The prizes were presented, and then there was a wailing, banshee call. The children rushed across the hall back to the dining-room.

The food had been cleared away. A green baize cloth was laid across the table and here was borne a great dish of flaming raisins. Everybody shrieked, rushing forward, snatching the blazing raisins, with cries of ‘Ow, I’m burned! Isn’t it lovely?’ Little by little the Snapdragon flickered and died down. The lights went up. The party was over.

‘It’s been a great success,’ said Rowena.

‘So it should be with all the trouble you’ve taken.’

‘It was lovely,’ said Judith quietly. ‘Lovely.’

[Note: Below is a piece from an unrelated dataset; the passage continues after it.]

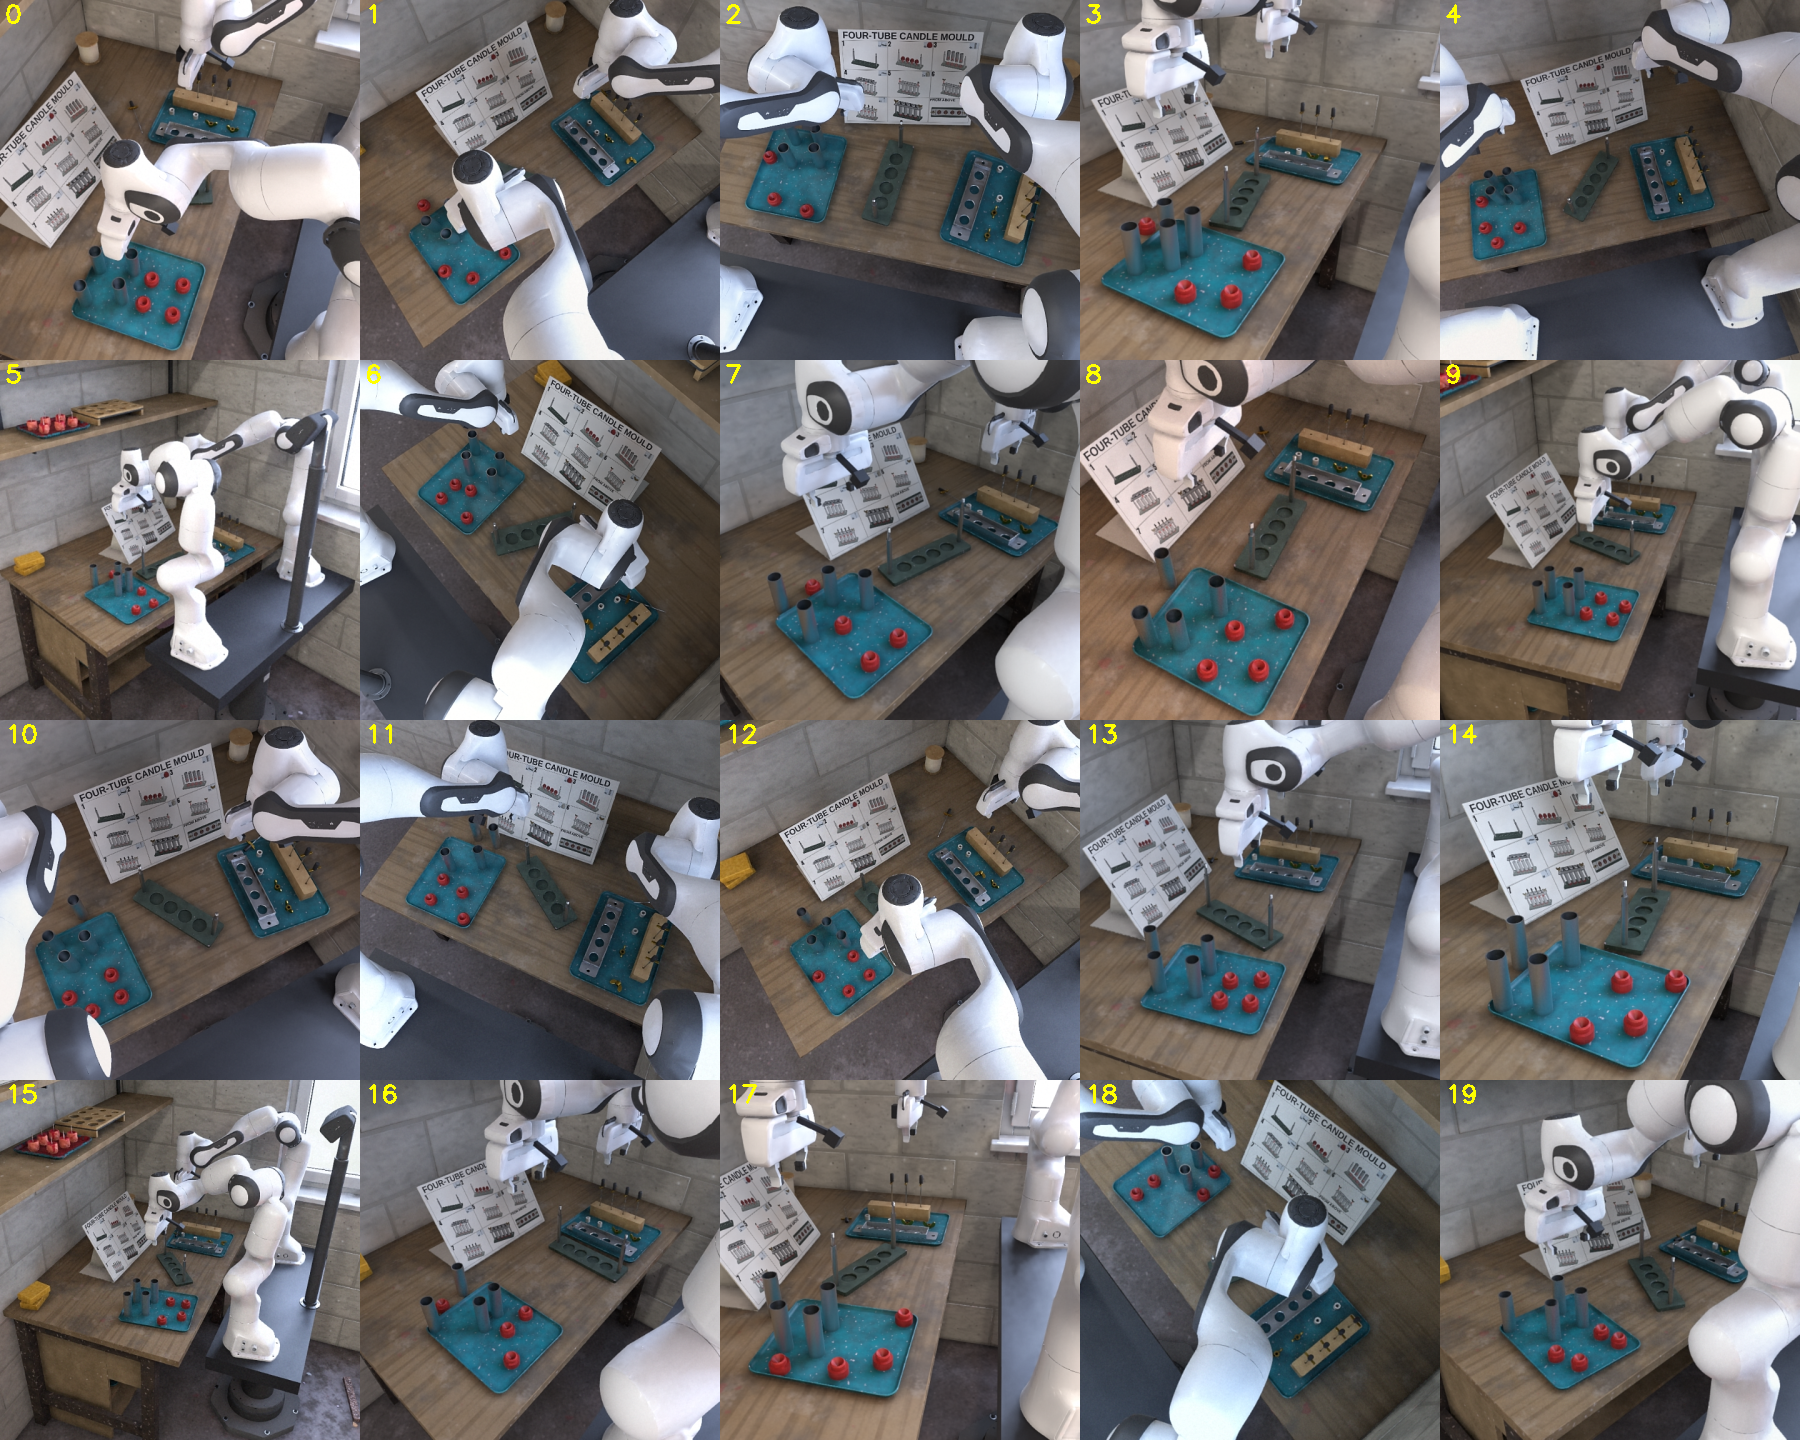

‘And now,’ she added ruefully, ‘we’ll have to clear up a bit. We can’t leave everything for those poor women tomorrow morning.’

CHAPTER 3

In a flat in London the telephone bell rang. The owner of the flat, Hercule Poirot, stirred in his chair. Disappointment attacked him. He knew before he answered it what it meant. His friend Solly, with whom he had been going to spend the evening, reviving their never-ending controversy about the real culprit in the Canning Road Municipal Baths murder, was about to say that he could not come. Poirot, who had collected certain bits of evidence in favour of his own somewhat far-fetched theory, was deeply disappointed. He did not think his friend Solly would accept his suggestions, but he had no doubt that when Solly in his turn produced his own fantastic beliefs, he himself, Hercule Poirot, would just as easily be able to demolish them in the name of sanity, logic, order and method. It was annoying, to say the least of it, if Solly did not come this evening. But it is true that when they had met earlier in the day, Solly had been racked with a chesty cough and was in a state of highly infectious catarrh.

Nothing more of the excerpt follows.